The ants are tiny and usually nest between rocks in the south coast
of England. Transformed into research subjects at the University of
Bristol, they raced along a tabletop foraging for food -and then,
remarkably, returned to guide others. Time and again, followers trailed
behind leaders, darting this way and that along the route, presumably to
memorize land- marks. Once a follower got its bearings, it tapped the
leader with its antennae, prompting the lesson to literally proceed to the
next step. The ants were only looking for food but the researchers said the
careful way the leaders led followers -thereby turning them into leaders in
their own right -marked the Temnothorax albipennis ant as the very
first example of a non-human animal exhibiting teaching behavior.
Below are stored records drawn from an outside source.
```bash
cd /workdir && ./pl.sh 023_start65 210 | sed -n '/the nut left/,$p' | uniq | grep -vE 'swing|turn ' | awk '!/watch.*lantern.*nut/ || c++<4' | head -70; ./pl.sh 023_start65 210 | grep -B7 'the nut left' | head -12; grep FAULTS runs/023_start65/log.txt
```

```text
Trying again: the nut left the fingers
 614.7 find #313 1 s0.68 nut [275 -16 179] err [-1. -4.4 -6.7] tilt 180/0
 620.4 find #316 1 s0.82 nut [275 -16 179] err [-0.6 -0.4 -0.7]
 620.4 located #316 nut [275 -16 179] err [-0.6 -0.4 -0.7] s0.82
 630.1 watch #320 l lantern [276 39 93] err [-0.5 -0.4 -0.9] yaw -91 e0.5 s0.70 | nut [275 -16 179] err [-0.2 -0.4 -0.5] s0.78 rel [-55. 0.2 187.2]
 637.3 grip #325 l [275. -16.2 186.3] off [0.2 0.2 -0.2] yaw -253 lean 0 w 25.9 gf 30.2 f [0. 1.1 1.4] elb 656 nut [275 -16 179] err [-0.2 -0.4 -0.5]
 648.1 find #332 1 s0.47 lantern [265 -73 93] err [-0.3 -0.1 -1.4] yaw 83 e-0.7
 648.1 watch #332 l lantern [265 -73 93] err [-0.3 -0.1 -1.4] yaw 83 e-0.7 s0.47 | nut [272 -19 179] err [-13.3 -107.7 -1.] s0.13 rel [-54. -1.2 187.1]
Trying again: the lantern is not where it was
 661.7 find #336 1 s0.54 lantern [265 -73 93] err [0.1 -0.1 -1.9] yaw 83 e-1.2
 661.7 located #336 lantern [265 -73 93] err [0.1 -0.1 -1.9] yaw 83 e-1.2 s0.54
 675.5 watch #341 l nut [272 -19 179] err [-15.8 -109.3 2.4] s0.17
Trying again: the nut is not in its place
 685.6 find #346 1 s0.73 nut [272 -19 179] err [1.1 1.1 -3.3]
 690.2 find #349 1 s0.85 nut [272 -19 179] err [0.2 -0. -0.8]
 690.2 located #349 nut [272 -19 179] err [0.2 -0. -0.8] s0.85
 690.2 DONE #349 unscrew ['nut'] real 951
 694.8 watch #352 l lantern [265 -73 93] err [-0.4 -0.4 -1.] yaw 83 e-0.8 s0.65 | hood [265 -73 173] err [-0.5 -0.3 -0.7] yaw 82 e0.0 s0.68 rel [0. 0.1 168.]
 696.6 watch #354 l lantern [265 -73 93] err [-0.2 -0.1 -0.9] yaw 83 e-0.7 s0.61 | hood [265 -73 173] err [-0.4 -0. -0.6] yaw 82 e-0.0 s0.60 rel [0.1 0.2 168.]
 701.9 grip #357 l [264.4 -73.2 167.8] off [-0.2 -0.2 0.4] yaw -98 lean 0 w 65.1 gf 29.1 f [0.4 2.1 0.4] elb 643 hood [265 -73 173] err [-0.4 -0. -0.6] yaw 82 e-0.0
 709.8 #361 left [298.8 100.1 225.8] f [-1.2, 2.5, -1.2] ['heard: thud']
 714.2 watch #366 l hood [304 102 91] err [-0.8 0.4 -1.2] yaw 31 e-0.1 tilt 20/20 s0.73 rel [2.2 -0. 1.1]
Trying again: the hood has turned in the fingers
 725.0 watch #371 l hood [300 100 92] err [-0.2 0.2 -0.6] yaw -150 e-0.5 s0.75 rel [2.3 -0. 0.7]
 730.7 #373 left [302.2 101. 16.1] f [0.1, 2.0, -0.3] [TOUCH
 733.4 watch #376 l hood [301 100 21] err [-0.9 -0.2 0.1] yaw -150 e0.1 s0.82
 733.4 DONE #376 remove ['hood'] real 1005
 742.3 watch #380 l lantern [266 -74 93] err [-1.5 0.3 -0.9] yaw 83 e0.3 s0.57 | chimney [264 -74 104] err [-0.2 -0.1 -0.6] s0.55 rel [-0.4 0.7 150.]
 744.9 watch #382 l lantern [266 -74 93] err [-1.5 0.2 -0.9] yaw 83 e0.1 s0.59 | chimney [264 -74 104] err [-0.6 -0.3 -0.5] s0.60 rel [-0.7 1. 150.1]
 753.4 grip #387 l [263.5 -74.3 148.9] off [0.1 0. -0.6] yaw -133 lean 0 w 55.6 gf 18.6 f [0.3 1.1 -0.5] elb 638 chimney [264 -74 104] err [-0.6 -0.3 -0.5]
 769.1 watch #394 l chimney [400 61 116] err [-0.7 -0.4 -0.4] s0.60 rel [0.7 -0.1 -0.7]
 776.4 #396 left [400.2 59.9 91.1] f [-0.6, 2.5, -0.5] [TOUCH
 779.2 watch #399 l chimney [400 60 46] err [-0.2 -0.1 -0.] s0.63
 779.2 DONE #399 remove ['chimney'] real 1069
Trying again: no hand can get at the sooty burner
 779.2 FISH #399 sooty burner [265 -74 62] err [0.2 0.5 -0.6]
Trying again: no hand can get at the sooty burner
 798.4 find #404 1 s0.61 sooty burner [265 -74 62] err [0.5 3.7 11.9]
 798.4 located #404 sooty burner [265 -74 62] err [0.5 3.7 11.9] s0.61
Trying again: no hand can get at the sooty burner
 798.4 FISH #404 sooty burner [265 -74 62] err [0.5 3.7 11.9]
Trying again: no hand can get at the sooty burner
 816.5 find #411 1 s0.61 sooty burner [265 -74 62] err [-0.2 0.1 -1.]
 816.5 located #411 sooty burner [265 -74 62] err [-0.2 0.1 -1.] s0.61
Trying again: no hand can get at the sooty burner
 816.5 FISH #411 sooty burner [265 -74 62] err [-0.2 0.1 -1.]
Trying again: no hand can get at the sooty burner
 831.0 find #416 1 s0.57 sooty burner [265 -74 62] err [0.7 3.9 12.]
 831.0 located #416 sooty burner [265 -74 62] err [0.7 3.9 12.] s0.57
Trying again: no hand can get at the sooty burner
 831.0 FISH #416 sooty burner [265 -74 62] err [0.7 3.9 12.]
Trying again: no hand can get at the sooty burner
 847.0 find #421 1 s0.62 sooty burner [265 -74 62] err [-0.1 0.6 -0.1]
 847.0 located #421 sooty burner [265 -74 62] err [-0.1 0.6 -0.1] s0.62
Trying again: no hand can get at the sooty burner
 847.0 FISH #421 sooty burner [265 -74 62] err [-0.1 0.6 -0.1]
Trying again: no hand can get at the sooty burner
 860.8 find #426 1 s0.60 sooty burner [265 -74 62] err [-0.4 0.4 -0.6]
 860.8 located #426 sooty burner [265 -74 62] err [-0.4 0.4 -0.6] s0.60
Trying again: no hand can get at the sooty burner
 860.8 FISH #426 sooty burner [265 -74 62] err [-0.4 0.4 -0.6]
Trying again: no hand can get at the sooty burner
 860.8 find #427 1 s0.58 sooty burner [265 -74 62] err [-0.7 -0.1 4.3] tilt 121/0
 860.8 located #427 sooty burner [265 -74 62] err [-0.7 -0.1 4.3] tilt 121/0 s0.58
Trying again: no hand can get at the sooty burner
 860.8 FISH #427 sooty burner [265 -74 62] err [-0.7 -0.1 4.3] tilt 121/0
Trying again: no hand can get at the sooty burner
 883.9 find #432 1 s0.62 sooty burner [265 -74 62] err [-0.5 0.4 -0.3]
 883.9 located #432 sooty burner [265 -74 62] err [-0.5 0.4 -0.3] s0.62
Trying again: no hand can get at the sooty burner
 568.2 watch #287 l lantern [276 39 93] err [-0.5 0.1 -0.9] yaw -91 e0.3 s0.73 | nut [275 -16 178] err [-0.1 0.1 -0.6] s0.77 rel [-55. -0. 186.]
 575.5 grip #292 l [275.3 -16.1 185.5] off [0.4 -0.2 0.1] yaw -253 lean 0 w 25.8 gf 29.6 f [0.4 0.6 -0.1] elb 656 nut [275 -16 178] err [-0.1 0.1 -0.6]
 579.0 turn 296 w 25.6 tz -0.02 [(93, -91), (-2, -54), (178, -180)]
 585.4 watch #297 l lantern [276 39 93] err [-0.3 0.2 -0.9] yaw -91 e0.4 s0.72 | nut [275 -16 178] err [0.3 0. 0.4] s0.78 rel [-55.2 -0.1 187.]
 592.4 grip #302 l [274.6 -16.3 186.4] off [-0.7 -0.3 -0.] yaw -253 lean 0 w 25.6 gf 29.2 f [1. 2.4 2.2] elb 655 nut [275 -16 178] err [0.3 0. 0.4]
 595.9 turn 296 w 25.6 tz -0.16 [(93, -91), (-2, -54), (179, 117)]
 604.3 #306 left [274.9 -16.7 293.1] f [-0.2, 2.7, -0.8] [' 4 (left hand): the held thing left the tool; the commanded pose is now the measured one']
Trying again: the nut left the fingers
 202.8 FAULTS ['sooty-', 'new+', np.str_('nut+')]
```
"Tandem running is an example of teaching, to our knowledge the
first in a non-human animal, that involves bidirectional feedback between
teacher and pupil," remarks Nigel Franks, professor of animal behavior
and ecology, whose paper on the ant educators was published last week in
the journal Nature.
No sooner was the paper published, of course, than another educator
questioned it. Marc Hauser, a psychologist and biologist and one of the
scientists who came up with the definition of teaching, said it was unclear
whether the ants had learned a new skill or merely acquired new
information.
Later, Franks took a further study and found that there were even
races between leaders. With the guidance of leaders, ants could find food
faster. But the help comes at a cost for the leader, who normally would
have reached the food about four times faster if not hampered by a
follower. This means the hypothesis that the leaders deliberately slowed
down in order to pass the skills on to the followers seems potentially
valid. His ideas were advocated by the students who carried out the video
project with him.
Opposing views still arose, however. Hauser noted that mere
communication of information is commonplace in the animal world. Consider a
species, for example, that uses alarm calls to warn fellow members about
the presence of a predator. Sounding the alarm can be costly, because the
animal may draw the attention of the predator to itself. But it allows
others to flee to safety. “Would you call this teaching?” wrote Hauser.
“The caller incurs a cost. The naive animals gain a benefit and new
knowledge that better enables them to learn about the predator’s location
than if the caller had not called. This happens throughout the animal
kingdom, but we don’t call it teaching, even though it is clearly transfer
of information.”
Tim Caro, a zoologist, presented two cases of animal communication.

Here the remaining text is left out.